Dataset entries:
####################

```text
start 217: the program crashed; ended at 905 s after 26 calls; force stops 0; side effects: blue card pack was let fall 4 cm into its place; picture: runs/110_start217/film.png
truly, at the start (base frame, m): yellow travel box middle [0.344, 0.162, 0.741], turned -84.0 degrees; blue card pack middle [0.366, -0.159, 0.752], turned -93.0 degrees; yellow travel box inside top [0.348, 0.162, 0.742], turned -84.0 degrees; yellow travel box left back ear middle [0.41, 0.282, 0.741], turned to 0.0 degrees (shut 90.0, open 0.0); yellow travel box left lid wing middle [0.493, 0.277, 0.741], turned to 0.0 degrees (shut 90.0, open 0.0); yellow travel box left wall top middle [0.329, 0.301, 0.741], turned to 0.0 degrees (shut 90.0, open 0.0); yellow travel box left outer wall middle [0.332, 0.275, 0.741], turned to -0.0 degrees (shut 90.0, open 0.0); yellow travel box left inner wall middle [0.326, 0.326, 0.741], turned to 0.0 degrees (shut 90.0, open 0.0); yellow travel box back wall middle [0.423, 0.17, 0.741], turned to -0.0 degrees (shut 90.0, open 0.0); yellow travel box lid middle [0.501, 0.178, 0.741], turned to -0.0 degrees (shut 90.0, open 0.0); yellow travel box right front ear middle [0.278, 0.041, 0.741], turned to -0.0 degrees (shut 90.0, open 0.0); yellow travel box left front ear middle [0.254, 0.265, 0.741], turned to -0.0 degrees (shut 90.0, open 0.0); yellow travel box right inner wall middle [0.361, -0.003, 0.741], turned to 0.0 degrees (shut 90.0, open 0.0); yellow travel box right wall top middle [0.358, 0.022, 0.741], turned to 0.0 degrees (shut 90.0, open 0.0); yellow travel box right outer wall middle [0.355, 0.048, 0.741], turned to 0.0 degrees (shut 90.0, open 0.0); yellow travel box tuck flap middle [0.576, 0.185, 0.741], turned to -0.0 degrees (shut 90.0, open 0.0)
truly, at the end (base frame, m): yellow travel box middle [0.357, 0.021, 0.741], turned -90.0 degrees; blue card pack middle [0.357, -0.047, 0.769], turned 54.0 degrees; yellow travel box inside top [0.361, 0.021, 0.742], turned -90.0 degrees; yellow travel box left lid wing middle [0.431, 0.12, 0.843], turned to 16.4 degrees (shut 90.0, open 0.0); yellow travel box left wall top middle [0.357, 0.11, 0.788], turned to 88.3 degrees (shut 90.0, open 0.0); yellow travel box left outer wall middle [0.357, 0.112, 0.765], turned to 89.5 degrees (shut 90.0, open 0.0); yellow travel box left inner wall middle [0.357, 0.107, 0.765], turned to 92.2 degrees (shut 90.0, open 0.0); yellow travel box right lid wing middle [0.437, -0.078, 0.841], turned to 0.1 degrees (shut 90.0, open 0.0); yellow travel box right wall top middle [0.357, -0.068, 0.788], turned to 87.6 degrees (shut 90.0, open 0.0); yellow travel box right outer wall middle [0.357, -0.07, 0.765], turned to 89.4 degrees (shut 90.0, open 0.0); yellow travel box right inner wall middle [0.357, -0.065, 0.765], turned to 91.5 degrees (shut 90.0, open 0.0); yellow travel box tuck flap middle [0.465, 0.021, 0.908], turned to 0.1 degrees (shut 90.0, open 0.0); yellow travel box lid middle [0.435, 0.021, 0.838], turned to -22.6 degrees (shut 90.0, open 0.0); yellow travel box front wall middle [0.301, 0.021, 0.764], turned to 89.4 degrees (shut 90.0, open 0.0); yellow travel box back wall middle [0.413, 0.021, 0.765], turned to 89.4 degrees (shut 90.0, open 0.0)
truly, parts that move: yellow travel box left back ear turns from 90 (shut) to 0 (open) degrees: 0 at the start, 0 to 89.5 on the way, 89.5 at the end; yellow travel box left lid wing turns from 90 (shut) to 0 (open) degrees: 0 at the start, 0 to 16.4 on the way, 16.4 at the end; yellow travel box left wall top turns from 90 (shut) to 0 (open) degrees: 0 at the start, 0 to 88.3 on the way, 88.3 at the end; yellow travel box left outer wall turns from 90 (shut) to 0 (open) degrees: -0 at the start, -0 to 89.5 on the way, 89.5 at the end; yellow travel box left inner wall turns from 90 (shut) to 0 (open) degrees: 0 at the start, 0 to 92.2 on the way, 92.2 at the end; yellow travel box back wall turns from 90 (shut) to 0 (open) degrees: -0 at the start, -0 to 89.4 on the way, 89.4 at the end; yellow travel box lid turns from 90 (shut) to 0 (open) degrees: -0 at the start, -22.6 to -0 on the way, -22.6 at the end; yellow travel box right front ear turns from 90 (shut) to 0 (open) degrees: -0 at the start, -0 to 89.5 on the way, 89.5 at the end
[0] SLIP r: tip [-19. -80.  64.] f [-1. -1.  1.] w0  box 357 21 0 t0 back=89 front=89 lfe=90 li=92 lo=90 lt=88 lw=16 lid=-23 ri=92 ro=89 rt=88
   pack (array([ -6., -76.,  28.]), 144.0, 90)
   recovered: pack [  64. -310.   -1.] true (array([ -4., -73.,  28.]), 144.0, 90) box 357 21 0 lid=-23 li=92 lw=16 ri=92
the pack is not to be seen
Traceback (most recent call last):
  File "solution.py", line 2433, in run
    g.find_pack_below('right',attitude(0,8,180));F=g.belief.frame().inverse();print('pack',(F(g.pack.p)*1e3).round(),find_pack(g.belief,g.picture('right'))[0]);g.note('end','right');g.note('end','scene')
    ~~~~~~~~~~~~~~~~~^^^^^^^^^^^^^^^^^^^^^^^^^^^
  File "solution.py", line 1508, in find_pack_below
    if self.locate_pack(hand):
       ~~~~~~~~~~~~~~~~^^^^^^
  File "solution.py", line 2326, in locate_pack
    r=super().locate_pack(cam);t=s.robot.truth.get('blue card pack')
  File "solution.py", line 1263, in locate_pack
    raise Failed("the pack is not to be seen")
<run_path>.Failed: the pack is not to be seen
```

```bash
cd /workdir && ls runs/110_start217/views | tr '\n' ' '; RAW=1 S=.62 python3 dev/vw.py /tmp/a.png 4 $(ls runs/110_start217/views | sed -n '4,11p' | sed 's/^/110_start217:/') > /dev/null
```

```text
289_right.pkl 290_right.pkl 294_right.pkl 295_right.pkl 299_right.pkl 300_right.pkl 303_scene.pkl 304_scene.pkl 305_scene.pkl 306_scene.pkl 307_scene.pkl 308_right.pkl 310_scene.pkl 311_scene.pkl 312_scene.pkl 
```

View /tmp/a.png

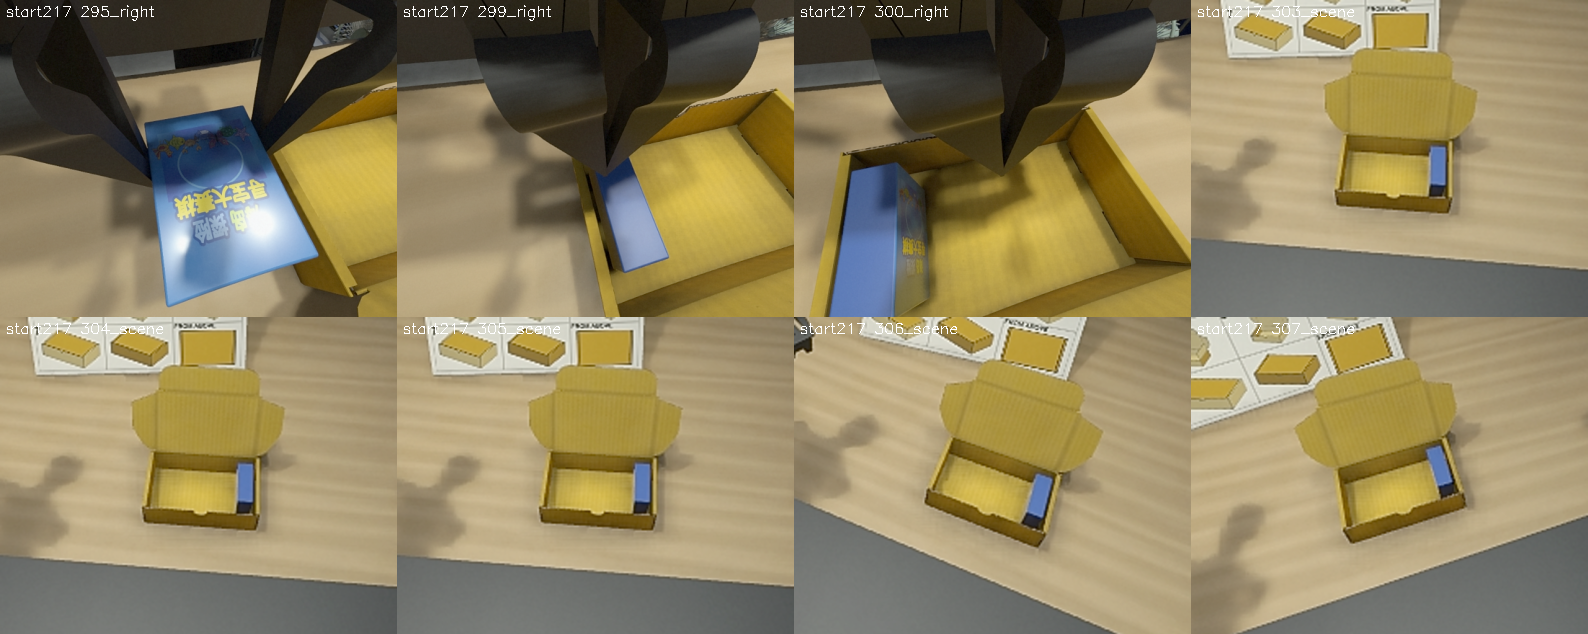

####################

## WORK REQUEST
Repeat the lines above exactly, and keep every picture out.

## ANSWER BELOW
```text
start 217: the program crashed; ended at 905 s after 26 calls; force stops 0; side effects: blue card pack was let fall 4 cm into its place; picture: runs/110_start217/film.png
truly, at the start (base frame, m): yellow travel box middle [0.344, 0.162, 0.741], turned -84.0 degrees; blue card pack middle [0.366, -0.159, 0.752], turned -93.0 degrees; yellow travel box inside top [0.348, 0.162, 0.742], turned -84.0 degrees; yellow travel box left back ear middle [0.41, 0.282, 0.741], turned to 0.0 degrees (shut 90.0, open 0.0); yellow travel box left lid wing middle [0.493, 0.277, 0.741], turned to 0.0 degrees (shut 90.0, open 0.0); yellow travel box left wall top middle [0.329, 0.301, 0.741], turned to 0.0 degrees (shut 90.0, open 0.0); yellow travel box left outer wall middle [0.332, 0.275, 0.741], turned to -0.0 degrees (shut 90.0, open 0.0); yellow travel box left inner wall middle [0.326, 0.326, 0.741], turned to 0.0 degrees (shut 90.0, open 0.0); yellow travel box back wall middle [0.423, 0.17, 0.741], turned to -0.0 degrees (shut 90.0, open 0.0); yellow travel box lid middle [0.501, 0.178, 0.741], turned to -0.0 degrees (shut 90.0, open 0.0); yellow travel box right front ear middle [0.278, 0.041, 0.741], turned to -0.0 degrees (shut 90.0, open 0.0); yellow travel box left front ear middle [0.254, 0.265, 0.741], turned to -0.0 degrees (shut 90.0, open 0.0); yellow travel box right inner wall middle [0.361, -0.003, 0.741], turned to 0.0 degrees (shut 90.0, open 0.0); yellow travel box right wall top middle [0.358, 0.022, 0.741], turned to 0.0 degrees (shut 90.0, open 0.0); yellow travel box right outer wall middle [0.355, 0.048, 0.741], turned to 0.0 degrees (shut 90.0, open 0.0); yellow travel box tuck flap middle [0.576, 0.185, 0.741], turned to -0.0 degrees (shut 90.0, open 0.0)
truly, at the end (base frame, m): yellow travel box middle [0.357, 0.021, 0.741], turned -90.0 degrees; blue card pack middle [0.357, -0.047, 0.769], turned 54.0 degrees; yellow travel box inside top [0.361, 0.021, 0.742], turned -90.0 degrees; yellow travel box left lid wing middle [0.431, 0.12, 0.843], turned to 16.4 degrees (shut 90.0, open 0.0); yellow travel box left wall top middle [0.357, 0.11, 0.788], turned to 88.3 degrees (shut 90.0, open 0.0); yellow travel box left outer wall middle [0.357, 0.112, 0.765], turned to 89.5 degrees (shut 90.0, open 0.0); yellow travel box left inner wall middle [0.357, 0.107, 0.765], turned to 92.2 degrees (shut 90.0, open 0.0); yellow travel box right lid wing middle [0.437, -0.078, 0.841], turned to 0.1 degrees (shut 90.0, open 0.0); yellow travel box right wall top middle [0.357, -0.068, 0.788], turned to 87.6 degrees (shut 90.0, open 0.0); yellow travel box right outer wall middle [0.357, -0.07, 0.765], turned to 89.4 degrees (shut 90.0, open 0.0); yellow travel box right inner wall middle [0.357, -0.065, 0.765], turned to 91.5 degrees (shut 90.0, open 0.0); yellow travel box tuck flap middle [0.465, 0.021, 0.908], turned to 0.1 degrees (shut 90.0, open 0.0); yellow travel box lid middle [0.435, 0.021, 0.838], turned to -22.6 degrees (shut 90.0, open 0.0); yellow travel box front wall middle [0.301, 0.021, 0.764], turned to 89.4 degrees (shut 90.0, open 0.0); yellow travel box back wall middle [0.413, 0.021, 0.765], turned to 89.4 degrees (shut 90.0, open 0.0)
truly, parts that move: yellow travel box left back ear turns from 90 (shut) to 0 (open) degrees: 0 at the start, 0 to 89.5 on the way, 89.5 at the end; yellow travel box left lid wing turns from 90 (shut) to 0 (open) degrees: 0 at the start, 0 to 16.4 on the way, 16.4 at the end; yellow travel box left wall top turns from 90 (shut) to 0 (open) degrees: 0 at the start, 0 to 88.3 on the way, 88.3 at the end; yellow travel box left outer wall turns from 90 (shut) to 0 (open) degrees: -0 at the start, -0 to 89.5 on the way, 89.5 at the end; yellow travel box left inner wall turns from 90 (shut) to 0 (open) degrees: 0 at the start, 0 to 92.2 on the way, 92.2 at the end; yellow travel box back wall turns from 90 (shut) to 0 (open) degrees: -0 at the start, -0 to 89.4 on the way, 89.4 at the end; yellow travel box lid turns from 90 (shut) to 0 (open) degrees: -0 at the start, -22.6 to -0 on the way, -22.6 at the end; yellow travel box right front ear turns from 90 (shut) to 0 (open) degrees: -0 at the start, -0 to 89.5 on the way, 89.5 at the end
[0] SLIP r: tip [-19. -80.  64.] f [-1. -1.  1.] w0  box 357 21 0 t0 back=89 front=89 lfe=90 li=92 lo=90 lt=88 lw=16 lid=-23 ri=92 ro=89 rt=88
   pack (array([ -6., -76.,  28.]), 144.0, 90)
   recovered: pack [  64. -310.   -1.] true (array([ -4., -73.,  28.]), 144.0, 90) box 357 21 0 lid=-23 li=92 lw=16 ri=92
the pack is not to be seen
Traceback (most recent call last):
  File "solution.py", line 2433, in run
    g.find_pack_below('right',attitude(0,8,180));F=g.belief.frame().inverse();print('pack',(F(g.pack.p)*1e3).round(),find_pack(g.belief,g.picture('right'))[0]);g.note('end','right');g.note('end','scene')
    ~~~~~~~~~~~~~~~~~^^^^^^^^^^^^^^^^^^^^^^^^^^^
  File "solution.py", line 1508, in find_pack_below
    if self.locate_pack(hand):
       ~~~~~~~~~~~~~~~~^^^^^^
  File "solution.py", line 2326, in locate_pack
    r=super().locate_pack(cam);t=s.robot.truth.get('blue card pack')
  File "solution.py", line 1263, in locate_pack
    raise Failed("the pack is not to be seen")
<run_path>.Failed: the pack is not to be seen
```

```bash
cd /workdir && ls runs/110_start217/views | tr '\n' ' '; RAW=1 S=.62 python3 dev/vw.py /tmp/a.png 4 $(ls runs/110_start217/views | sed -n '4,11p' | sed 's/^/110_start217:/') > /dev/null
```

```text
289_right.pkl 290_right.pkl 294_right.pkl 295_right.pkl 299_right.pkl 300_right.pkl 303_scene.pkl 304_scene.pkl 305_scene.pkl 306_scene.pkl 307_scene.pkl 308_right.pkl 310_scene.pkl 311_scene.pkl 312_scene.pkl 
```

View /tmp/a.png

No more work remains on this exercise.